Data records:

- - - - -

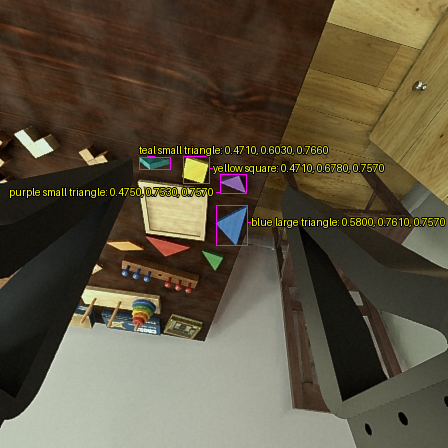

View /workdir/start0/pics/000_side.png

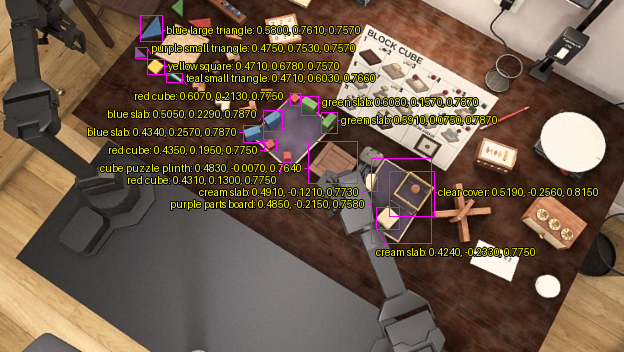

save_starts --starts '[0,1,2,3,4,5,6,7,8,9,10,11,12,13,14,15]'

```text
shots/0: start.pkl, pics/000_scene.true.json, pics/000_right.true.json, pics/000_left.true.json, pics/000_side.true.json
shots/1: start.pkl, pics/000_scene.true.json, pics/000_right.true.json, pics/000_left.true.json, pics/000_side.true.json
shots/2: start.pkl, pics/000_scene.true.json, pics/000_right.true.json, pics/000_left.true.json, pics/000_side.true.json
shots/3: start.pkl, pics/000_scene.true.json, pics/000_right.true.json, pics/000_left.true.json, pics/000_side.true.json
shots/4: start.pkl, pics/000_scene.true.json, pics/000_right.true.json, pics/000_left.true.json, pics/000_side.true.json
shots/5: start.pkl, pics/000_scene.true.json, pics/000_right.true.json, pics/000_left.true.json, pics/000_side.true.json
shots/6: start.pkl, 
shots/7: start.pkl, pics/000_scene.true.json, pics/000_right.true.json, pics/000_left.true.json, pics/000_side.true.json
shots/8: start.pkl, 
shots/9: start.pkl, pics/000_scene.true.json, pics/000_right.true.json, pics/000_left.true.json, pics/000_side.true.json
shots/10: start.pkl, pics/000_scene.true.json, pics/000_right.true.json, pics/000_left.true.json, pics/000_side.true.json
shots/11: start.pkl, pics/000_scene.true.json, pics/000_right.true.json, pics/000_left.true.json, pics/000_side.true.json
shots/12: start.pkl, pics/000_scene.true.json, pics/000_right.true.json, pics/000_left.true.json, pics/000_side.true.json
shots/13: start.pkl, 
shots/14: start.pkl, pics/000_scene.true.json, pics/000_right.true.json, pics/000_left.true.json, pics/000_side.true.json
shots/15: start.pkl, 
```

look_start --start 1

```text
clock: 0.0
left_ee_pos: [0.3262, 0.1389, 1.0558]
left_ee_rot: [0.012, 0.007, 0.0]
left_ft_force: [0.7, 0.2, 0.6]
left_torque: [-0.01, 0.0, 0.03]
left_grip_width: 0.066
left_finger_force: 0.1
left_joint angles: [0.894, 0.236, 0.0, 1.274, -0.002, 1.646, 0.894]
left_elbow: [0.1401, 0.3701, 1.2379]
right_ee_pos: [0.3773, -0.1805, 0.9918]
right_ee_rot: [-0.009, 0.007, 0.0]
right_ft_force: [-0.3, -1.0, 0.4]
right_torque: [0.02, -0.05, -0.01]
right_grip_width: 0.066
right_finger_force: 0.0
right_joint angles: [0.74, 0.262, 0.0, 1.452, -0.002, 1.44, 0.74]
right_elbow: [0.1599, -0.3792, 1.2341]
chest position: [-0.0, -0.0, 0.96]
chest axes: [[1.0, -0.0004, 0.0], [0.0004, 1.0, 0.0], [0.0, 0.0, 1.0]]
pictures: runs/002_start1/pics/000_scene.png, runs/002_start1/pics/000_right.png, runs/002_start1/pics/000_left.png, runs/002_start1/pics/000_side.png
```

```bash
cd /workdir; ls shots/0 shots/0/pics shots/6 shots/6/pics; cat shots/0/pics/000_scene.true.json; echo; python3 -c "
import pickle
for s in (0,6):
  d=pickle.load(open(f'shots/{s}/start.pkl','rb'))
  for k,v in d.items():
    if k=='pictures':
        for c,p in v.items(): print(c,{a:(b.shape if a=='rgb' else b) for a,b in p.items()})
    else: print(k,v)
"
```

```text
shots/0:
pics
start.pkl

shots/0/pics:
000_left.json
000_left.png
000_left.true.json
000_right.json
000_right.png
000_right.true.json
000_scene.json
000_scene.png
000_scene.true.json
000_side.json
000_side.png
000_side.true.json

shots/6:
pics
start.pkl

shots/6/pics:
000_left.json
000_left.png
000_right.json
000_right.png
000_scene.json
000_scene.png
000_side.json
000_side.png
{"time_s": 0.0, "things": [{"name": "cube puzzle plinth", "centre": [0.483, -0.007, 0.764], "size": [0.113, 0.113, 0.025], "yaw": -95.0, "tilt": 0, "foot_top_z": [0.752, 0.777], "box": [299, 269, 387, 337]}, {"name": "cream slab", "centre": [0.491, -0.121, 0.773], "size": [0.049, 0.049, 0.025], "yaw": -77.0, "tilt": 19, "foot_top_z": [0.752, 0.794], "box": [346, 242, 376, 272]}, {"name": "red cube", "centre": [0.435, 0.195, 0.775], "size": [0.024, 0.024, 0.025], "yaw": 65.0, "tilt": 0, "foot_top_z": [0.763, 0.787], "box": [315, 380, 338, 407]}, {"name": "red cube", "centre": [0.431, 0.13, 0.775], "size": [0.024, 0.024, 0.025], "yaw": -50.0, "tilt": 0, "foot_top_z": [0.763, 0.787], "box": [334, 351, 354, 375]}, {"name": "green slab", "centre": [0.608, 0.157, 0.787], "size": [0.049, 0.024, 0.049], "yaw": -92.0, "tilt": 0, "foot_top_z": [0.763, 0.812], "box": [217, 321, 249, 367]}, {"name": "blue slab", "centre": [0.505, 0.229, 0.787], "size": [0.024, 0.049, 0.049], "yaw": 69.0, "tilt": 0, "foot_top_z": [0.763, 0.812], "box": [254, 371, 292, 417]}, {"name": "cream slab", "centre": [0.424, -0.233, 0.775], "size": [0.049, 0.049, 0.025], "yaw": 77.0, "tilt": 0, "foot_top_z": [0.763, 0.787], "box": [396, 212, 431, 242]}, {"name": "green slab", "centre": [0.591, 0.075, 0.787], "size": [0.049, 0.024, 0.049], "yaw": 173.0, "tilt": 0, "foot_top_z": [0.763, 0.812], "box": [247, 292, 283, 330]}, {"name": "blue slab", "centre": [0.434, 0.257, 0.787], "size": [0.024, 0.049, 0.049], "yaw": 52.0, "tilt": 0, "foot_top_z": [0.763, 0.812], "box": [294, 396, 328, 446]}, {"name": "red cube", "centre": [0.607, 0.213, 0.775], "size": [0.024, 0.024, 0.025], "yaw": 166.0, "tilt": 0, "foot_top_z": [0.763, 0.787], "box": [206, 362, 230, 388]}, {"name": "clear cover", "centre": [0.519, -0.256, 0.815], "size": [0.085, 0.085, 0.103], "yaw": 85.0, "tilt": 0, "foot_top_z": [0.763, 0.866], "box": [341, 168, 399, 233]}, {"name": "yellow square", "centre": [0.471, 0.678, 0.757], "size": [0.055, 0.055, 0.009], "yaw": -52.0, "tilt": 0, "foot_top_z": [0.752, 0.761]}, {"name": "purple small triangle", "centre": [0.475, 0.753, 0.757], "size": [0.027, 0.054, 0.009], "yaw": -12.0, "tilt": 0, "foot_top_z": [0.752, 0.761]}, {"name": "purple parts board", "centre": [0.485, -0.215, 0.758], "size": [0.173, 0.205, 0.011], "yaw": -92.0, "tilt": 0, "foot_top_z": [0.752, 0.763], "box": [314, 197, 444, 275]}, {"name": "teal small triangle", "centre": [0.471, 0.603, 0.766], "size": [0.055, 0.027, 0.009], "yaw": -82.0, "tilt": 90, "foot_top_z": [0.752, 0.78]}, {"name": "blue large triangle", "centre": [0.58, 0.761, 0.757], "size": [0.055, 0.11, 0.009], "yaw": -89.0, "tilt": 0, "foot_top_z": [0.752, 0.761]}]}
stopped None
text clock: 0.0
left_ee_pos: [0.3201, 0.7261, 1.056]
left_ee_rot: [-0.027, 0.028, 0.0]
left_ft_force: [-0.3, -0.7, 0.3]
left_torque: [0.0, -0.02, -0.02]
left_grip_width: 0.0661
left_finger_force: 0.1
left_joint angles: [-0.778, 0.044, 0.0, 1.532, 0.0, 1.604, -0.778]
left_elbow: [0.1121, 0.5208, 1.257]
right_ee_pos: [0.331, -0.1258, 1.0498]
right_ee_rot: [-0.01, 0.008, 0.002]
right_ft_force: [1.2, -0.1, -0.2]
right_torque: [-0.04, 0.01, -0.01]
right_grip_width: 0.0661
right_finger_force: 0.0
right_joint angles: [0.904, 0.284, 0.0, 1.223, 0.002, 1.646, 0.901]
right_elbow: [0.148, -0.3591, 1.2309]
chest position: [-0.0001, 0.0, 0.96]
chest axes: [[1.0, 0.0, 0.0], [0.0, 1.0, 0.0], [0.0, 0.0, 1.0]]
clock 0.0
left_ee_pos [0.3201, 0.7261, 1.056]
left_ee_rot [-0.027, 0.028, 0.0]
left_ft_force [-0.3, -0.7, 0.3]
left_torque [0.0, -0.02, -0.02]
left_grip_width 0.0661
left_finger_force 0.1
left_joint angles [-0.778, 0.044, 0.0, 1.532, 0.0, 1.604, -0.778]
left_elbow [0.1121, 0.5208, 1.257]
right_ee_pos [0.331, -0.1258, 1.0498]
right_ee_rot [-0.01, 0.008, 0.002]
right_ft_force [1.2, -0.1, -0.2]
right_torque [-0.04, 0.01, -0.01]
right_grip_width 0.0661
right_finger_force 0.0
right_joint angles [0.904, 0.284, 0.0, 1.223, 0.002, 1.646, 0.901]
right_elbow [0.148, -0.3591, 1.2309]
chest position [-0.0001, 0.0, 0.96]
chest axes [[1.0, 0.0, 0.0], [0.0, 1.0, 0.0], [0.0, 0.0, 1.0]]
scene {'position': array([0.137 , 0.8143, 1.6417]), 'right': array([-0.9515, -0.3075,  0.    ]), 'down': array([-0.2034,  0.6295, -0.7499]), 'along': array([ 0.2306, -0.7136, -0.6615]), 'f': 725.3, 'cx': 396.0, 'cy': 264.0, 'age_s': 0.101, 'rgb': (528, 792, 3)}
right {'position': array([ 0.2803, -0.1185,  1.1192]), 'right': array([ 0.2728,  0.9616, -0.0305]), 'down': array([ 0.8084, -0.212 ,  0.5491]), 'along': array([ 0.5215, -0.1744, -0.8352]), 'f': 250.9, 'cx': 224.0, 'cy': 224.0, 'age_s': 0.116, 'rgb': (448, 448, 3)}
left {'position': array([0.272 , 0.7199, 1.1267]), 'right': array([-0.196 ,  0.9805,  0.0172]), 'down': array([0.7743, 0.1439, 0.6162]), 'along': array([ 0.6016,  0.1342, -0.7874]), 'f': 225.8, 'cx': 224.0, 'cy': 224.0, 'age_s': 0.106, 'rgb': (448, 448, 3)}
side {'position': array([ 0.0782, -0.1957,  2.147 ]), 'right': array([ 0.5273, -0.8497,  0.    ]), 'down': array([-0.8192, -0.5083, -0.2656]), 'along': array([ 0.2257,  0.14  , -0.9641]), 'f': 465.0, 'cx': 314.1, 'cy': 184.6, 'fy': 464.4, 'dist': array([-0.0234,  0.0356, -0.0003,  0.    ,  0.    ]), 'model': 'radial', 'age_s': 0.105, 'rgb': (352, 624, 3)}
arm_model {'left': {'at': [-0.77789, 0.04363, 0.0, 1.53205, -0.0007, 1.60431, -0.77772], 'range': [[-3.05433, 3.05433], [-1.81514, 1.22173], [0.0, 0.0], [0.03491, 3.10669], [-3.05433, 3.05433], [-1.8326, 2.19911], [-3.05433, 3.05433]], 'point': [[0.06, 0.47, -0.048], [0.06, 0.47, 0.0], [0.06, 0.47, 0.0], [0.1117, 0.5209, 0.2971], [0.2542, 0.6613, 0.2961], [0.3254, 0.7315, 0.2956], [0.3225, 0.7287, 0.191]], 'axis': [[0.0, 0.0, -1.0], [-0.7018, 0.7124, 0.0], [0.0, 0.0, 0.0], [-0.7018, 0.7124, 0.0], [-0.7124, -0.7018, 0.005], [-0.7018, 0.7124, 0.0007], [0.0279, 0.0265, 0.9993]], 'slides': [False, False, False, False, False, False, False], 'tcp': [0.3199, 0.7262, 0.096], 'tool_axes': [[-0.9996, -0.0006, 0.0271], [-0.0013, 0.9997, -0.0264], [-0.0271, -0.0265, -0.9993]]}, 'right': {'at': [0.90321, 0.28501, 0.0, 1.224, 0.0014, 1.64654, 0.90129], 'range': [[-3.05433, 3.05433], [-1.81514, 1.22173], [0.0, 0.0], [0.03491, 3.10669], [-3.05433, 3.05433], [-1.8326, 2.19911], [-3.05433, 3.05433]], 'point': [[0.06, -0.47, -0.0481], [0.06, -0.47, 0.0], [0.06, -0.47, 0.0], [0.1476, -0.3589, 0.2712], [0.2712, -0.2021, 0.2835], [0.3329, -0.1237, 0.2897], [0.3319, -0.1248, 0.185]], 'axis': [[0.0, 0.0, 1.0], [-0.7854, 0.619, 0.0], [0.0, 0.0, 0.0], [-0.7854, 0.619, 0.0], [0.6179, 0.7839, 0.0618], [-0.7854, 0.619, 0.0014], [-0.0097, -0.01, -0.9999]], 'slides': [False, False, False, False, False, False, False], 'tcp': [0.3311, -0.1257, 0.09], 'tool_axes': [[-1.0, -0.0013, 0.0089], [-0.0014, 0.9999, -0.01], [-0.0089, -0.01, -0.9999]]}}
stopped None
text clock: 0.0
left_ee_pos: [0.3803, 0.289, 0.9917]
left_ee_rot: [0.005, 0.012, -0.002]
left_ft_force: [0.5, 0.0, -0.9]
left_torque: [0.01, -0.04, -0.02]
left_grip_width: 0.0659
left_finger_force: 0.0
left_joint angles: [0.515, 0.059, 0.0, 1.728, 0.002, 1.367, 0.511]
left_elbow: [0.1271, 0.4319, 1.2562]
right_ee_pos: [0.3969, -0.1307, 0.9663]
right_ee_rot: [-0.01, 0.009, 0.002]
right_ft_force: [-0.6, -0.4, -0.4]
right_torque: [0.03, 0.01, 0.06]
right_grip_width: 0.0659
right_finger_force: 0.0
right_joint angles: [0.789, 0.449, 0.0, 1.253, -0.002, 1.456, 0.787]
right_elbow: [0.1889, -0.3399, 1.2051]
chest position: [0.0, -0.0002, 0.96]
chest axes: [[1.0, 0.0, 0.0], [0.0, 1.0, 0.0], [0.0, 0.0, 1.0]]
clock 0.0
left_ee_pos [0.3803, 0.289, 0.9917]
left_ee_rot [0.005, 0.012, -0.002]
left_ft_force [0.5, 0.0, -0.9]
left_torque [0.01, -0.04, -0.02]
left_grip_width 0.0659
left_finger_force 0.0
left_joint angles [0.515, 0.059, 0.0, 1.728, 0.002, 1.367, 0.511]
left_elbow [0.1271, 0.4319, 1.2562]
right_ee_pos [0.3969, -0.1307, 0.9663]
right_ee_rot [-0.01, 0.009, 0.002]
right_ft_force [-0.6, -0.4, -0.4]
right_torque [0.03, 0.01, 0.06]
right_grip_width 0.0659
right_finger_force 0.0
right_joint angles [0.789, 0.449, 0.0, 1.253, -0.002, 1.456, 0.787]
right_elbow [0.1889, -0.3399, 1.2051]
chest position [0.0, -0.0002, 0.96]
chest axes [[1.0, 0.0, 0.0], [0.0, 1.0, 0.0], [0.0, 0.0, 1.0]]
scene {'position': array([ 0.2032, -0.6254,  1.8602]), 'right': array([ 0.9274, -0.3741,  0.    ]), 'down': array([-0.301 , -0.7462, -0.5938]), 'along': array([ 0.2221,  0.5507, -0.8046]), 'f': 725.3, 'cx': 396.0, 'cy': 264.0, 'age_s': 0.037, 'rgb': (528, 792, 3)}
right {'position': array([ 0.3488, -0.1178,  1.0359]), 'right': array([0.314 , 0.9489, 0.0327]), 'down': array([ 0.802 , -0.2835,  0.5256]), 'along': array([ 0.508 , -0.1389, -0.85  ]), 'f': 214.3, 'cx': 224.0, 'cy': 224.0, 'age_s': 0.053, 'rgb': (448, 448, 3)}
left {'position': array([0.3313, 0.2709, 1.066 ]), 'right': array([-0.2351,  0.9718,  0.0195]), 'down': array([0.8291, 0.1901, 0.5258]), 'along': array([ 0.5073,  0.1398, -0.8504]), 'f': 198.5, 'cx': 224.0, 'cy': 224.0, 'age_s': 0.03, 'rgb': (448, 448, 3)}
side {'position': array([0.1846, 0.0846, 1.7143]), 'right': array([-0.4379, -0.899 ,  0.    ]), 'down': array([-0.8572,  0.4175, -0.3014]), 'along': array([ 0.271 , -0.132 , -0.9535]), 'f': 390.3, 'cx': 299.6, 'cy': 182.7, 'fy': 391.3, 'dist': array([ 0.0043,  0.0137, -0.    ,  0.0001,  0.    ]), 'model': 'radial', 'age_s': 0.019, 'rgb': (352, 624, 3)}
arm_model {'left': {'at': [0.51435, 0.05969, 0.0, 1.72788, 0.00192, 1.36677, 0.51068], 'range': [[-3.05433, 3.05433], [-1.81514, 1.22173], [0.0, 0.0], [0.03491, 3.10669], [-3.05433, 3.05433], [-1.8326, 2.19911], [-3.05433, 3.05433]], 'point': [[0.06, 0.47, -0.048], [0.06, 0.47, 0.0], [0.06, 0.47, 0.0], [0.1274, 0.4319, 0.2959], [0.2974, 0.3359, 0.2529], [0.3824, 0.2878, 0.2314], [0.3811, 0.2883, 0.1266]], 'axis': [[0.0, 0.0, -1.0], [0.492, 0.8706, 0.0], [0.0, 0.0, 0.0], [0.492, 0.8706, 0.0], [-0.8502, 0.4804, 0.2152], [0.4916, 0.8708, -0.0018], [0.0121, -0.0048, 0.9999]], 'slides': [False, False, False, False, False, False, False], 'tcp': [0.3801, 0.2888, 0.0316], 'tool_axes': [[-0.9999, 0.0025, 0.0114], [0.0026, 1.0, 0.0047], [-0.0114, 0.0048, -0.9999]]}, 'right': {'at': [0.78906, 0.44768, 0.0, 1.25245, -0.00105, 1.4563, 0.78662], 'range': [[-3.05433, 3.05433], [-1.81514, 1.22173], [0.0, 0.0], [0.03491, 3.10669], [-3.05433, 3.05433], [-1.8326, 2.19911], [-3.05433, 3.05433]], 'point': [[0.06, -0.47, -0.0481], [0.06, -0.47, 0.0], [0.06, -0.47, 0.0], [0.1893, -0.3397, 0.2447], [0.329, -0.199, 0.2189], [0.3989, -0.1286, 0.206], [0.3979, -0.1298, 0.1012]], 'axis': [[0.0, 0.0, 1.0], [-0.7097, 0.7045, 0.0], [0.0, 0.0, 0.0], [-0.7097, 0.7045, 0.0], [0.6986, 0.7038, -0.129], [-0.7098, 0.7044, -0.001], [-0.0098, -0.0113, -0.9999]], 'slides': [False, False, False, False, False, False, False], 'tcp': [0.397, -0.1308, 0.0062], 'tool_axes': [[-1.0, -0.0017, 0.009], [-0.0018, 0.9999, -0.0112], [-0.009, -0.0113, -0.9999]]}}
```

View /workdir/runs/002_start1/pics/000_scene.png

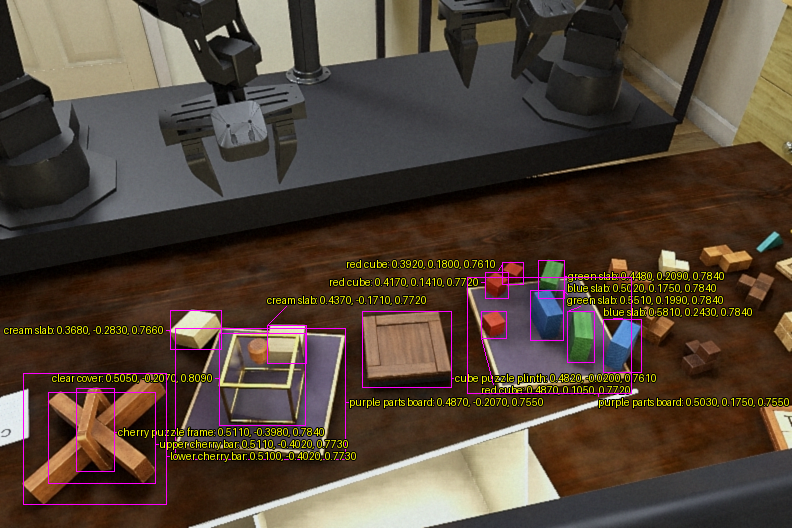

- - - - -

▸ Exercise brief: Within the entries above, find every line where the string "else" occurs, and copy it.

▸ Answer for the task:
        for c,p in v.items(): print(c,{a:(b.shape if a=='rgb' else b) for a,b in p.items()})
    else: print(k,v)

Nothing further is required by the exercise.